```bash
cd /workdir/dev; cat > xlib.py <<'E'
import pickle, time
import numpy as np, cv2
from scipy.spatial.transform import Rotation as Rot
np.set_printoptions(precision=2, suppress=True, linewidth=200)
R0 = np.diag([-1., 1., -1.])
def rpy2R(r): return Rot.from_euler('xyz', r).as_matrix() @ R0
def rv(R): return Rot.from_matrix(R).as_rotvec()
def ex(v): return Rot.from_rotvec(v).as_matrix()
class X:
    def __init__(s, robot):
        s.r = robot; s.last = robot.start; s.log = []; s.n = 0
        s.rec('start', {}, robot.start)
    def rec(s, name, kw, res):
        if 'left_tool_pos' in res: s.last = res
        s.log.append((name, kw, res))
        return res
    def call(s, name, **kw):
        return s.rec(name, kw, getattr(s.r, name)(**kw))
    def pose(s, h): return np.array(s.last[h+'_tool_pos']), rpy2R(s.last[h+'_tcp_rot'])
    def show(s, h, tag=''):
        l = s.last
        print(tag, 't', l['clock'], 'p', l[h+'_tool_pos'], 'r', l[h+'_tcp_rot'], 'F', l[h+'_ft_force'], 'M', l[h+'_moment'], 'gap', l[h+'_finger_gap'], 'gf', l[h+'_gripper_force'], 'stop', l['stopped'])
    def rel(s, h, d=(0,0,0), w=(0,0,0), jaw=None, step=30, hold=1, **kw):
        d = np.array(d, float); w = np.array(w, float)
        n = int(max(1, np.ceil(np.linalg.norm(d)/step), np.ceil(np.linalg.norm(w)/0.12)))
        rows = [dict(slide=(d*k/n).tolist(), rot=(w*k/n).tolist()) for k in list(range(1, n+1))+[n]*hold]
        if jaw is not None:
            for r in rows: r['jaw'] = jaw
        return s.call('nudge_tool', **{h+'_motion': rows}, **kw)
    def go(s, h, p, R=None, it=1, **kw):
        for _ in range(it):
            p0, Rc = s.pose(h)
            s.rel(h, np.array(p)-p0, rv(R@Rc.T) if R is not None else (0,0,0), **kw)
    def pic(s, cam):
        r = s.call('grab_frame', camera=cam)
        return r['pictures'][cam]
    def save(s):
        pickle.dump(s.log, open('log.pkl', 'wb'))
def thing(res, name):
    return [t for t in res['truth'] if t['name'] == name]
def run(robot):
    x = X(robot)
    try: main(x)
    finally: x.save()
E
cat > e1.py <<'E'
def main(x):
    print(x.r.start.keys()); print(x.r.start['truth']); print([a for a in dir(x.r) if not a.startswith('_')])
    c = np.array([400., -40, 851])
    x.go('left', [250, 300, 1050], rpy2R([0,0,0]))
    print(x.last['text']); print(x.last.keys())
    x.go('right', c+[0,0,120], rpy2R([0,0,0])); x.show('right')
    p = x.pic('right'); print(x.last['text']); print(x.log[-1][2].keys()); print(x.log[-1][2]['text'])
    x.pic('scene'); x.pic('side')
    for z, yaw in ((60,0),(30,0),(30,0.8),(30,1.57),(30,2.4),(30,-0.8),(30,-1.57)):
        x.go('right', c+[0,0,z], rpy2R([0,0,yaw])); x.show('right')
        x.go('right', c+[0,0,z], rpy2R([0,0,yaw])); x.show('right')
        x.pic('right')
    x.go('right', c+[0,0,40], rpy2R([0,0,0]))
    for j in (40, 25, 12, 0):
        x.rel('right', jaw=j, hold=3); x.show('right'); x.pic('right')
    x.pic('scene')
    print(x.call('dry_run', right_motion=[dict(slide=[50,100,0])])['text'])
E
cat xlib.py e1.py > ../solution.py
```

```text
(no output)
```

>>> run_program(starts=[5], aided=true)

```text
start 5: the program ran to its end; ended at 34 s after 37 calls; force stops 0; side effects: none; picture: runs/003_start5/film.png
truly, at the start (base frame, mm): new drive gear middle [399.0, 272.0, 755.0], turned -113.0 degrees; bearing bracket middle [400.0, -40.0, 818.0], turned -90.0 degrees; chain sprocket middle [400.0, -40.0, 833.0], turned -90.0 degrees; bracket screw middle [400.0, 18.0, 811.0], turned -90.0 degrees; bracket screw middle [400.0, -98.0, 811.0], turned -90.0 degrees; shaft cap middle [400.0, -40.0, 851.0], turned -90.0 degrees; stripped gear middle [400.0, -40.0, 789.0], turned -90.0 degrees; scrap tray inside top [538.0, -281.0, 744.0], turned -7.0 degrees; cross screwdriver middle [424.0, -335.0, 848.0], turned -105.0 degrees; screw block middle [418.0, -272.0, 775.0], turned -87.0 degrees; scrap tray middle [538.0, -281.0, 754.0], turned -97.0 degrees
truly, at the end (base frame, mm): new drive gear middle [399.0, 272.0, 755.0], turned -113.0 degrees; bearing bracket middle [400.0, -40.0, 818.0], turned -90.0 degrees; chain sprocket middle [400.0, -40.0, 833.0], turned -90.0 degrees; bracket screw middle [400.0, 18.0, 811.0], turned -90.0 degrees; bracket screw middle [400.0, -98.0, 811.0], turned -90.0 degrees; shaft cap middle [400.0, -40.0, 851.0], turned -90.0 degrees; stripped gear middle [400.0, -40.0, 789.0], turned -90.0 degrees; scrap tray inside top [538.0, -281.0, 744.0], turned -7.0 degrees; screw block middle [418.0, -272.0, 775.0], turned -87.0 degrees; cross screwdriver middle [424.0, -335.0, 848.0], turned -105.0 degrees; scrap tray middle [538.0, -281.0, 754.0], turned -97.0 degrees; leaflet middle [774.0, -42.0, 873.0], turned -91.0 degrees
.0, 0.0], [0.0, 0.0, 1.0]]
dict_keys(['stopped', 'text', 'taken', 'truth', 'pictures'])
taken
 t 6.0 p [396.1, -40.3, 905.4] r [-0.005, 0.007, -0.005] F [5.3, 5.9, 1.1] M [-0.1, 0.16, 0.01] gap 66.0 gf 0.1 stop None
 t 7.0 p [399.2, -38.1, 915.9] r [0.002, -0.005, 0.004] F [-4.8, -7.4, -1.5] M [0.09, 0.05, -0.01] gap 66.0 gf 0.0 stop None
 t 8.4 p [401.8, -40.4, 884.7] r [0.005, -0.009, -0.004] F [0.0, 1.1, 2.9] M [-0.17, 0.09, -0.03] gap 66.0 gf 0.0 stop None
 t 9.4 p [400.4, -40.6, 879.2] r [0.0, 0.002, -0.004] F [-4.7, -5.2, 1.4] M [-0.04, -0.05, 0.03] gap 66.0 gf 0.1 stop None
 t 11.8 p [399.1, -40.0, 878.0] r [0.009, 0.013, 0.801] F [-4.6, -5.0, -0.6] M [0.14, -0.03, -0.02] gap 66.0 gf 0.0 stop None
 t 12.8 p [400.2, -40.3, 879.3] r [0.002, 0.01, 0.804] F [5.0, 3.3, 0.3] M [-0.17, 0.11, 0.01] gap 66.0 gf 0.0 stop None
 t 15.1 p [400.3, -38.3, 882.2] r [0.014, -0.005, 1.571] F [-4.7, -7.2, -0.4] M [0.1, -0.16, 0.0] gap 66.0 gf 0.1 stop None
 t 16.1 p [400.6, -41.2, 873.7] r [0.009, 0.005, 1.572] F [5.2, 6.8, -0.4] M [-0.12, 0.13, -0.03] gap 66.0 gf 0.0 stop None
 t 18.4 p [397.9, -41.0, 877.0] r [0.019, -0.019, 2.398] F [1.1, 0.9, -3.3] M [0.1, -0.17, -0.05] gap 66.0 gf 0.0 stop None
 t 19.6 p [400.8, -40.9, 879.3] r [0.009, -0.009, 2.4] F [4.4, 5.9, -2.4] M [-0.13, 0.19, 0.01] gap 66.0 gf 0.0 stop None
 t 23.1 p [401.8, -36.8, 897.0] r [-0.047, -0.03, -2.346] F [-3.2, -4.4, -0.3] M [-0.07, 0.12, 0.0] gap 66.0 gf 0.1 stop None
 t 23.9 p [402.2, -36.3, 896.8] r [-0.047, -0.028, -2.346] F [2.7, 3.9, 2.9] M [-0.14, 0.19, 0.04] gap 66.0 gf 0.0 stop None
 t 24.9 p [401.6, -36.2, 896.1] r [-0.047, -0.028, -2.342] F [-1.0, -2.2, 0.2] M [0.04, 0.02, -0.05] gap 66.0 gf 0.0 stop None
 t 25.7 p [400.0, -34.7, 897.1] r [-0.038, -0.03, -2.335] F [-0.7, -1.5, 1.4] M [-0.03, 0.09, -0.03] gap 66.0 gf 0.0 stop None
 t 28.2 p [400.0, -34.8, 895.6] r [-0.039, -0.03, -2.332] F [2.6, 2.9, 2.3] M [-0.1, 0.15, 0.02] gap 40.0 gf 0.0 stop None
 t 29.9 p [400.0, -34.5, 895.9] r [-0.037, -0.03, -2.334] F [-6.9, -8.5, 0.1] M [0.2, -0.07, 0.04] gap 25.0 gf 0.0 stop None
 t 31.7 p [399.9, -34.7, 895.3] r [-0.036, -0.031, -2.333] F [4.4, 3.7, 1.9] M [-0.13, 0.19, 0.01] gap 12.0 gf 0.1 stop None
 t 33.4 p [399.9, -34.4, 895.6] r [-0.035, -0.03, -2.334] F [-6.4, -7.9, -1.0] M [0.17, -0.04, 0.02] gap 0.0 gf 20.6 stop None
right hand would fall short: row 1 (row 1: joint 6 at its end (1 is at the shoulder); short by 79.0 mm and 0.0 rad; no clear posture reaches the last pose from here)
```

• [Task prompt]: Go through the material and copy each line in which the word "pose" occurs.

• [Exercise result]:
    def pose(s, h): return np.array(s.last[h+'_tool_pos']), rpy2R(s.last[h+'_tcp_rot'])
            p0, Rc = s.pose(h)
right hand would fall short: row 1 (row 1: joint 6 at its end (1 is at the shoulder); short by 79.0 mm and 0.0 rad; no clear posture reaches the last pose from here)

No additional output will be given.